Upon BTIG’s receipt of the Default Payment, BTIG shall, within thirty (30) days of such receipt, forfeit and transfer to the Company all of the BTIG Fee Shares then held by BTIG (less any BTIG Fee Shares that may have already been sold, transferred or otherwise disposed of by BTIG) for no additional consideration (so long as BTIG is able to do so without any restrictions), and BTIG shall not be entitled to any other fees or consideration hereunder.

 

This Section 2(v) (Company Default) shall terminate in full upon (and no Default Payment shall become due or payable after) the earliest of (i) the payment, in cash, of the Default Payment; and (ii) the sale, transfer or other disposition of all of the BTIG Fee Shares by BTIG.

 

The Default Payment is subordinated in right to payment to the prior payment in full of any Senior Indebtedness of the Company in existence on the date hereof or hereafter incurred. For purposes hereof, “Senior Indebtedness” shall mean all amounts due in connection with (i) indebtedness of the Company to banks or other lending institutions regularly engaged in the business of lending money, and (ii) any indebtedness or any debentures, notes or other evidence of indebtedness issued in exchange for such Senior Indebtedness, or any indebtedness arising from the satisfaction of such Senior Indebtedness by a guarantor.

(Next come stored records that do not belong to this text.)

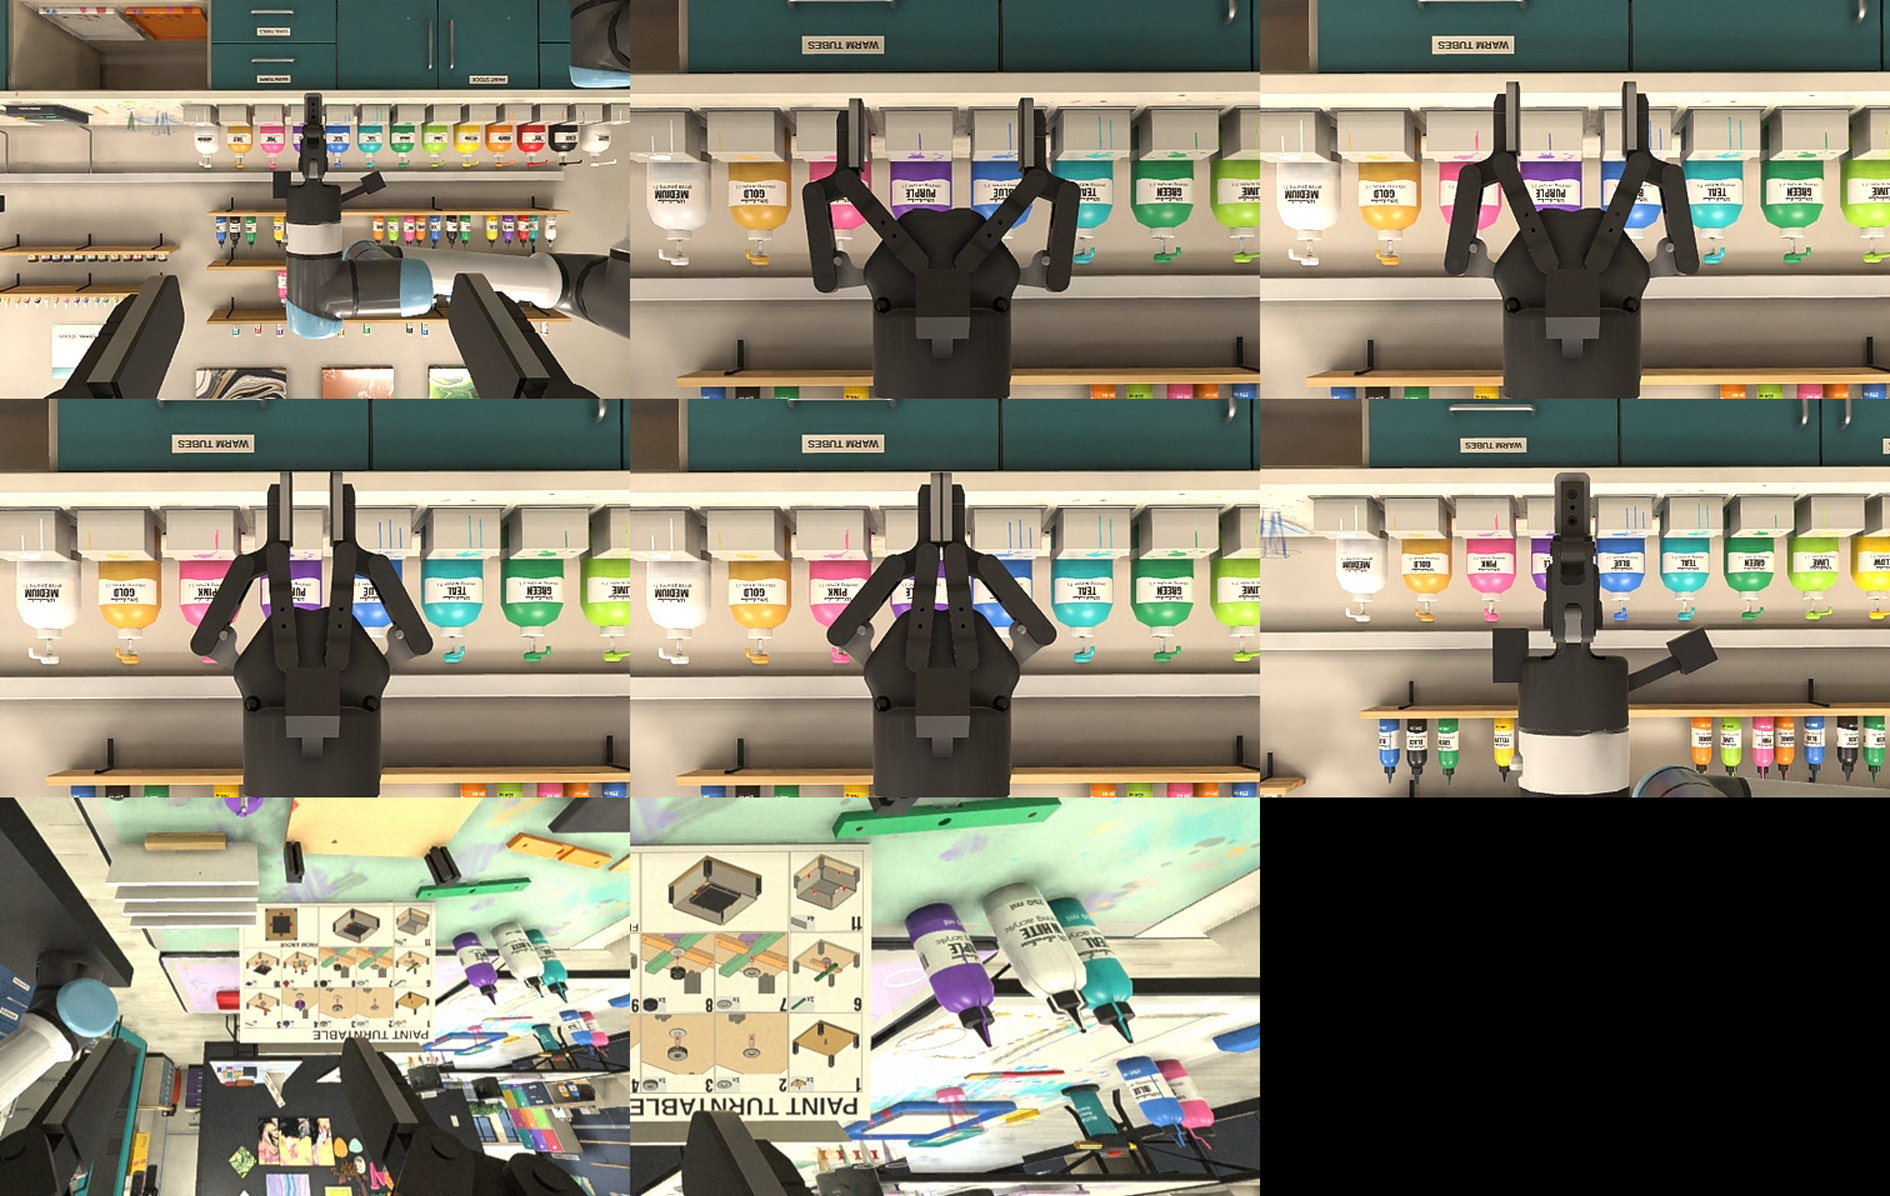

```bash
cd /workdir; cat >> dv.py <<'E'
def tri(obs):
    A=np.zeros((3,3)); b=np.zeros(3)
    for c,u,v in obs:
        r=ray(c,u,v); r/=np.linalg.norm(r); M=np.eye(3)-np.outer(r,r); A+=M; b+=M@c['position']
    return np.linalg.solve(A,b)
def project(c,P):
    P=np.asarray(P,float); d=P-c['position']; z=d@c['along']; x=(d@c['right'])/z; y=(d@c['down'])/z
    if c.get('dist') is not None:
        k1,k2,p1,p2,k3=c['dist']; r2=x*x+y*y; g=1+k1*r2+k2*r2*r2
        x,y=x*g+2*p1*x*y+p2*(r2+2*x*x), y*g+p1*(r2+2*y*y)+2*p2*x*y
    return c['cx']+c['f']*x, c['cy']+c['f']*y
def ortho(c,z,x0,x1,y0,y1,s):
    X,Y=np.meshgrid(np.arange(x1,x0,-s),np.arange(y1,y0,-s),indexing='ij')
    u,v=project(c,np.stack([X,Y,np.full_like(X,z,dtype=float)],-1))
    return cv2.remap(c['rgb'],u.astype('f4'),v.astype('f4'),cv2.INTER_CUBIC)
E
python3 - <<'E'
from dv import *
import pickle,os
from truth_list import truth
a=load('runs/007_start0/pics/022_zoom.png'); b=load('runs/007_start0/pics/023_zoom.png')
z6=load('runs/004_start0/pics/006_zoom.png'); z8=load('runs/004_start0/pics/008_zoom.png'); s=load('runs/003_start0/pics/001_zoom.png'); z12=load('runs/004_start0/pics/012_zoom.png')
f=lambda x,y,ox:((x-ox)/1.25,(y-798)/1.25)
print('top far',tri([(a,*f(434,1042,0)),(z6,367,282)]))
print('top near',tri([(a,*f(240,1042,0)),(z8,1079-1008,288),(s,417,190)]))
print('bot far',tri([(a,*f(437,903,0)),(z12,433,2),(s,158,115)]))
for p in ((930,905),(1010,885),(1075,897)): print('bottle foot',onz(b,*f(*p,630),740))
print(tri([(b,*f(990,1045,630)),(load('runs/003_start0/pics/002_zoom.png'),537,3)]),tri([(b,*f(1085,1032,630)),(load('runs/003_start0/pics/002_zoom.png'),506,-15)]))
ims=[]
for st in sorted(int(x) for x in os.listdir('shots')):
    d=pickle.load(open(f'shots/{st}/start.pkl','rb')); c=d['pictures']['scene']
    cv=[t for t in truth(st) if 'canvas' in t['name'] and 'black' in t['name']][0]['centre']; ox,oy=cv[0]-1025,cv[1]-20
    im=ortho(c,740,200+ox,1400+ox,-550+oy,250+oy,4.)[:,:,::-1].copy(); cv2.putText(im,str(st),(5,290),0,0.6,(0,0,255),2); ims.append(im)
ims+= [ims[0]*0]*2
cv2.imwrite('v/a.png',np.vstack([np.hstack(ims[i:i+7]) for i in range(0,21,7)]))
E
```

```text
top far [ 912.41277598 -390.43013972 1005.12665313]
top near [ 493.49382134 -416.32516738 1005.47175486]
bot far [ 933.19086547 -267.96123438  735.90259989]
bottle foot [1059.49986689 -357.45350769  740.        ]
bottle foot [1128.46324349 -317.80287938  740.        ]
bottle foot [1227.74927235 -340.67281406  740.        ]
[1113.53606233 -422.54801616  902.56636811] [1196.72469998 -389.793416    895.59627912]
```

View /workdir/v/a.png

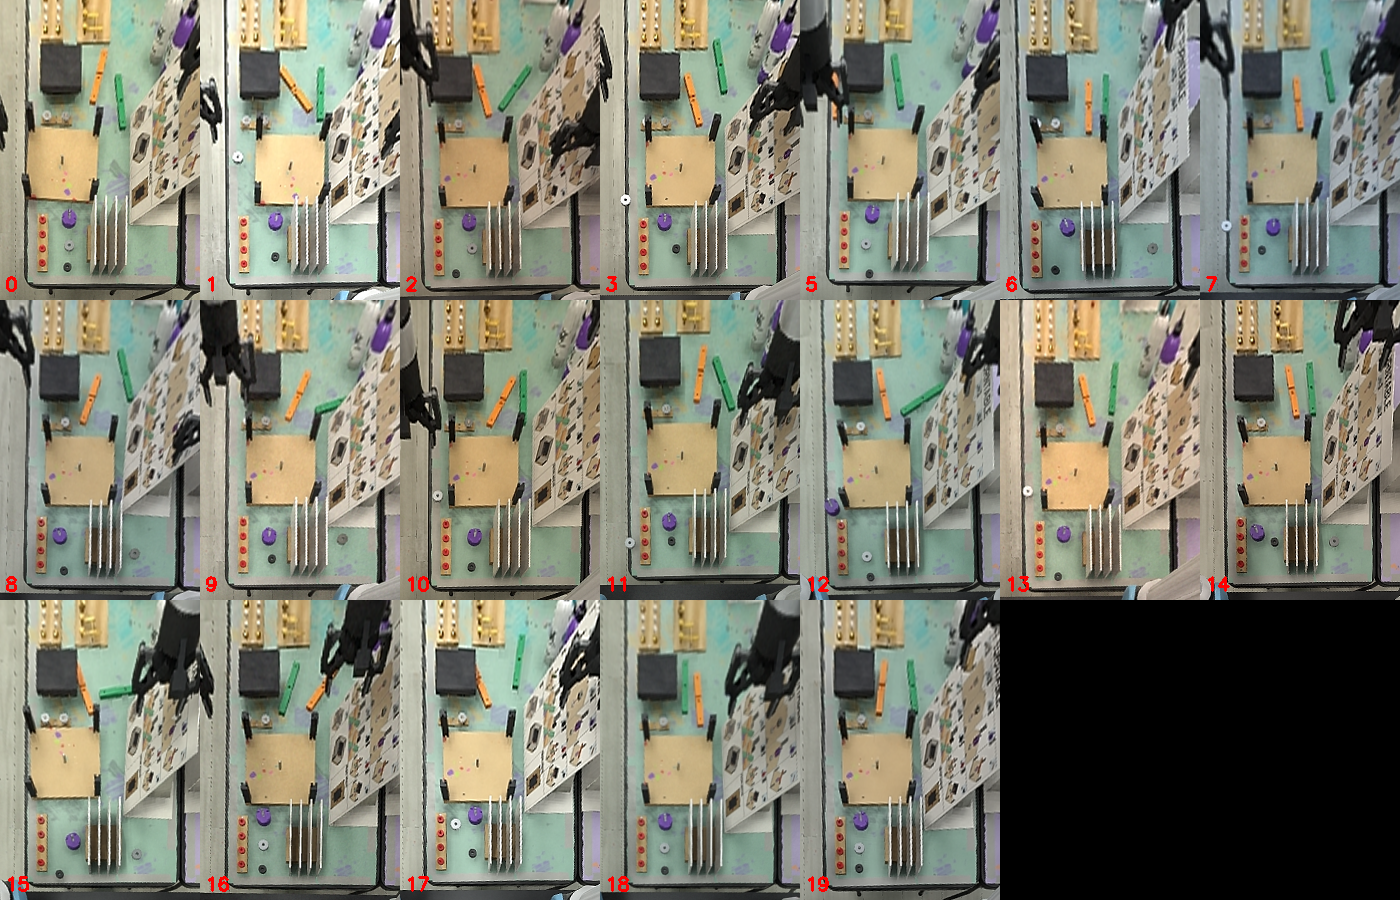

Upon request of the Company, BTIG shall promptly execute and deliver a subordination agreement (in form and substance reasonably satisfactory to BTIG) of the Default Payment with respect to any Senior Indebtedness.

 

(vi)Other Defined Terms: For purposes hereof:

 

(a)“Business Day” means any day other than Saturday, Sunday or other day on which commercial banks in The City of New York are authorized or required by law to remain closed; provided, however, for clarification, commercial banks shall not be deemed to be authorized or required by law to remain closed due to “stay at home”, “shelter-in-place”, “non-essential employee” or any other similar orders or restrictions or the closure of any physical branch locations at the direction of any governmental authority so long as the electronic funds transfer systems (including for wire transfers) of commercial banks in The City of New York are generally are open for use by customers on such day.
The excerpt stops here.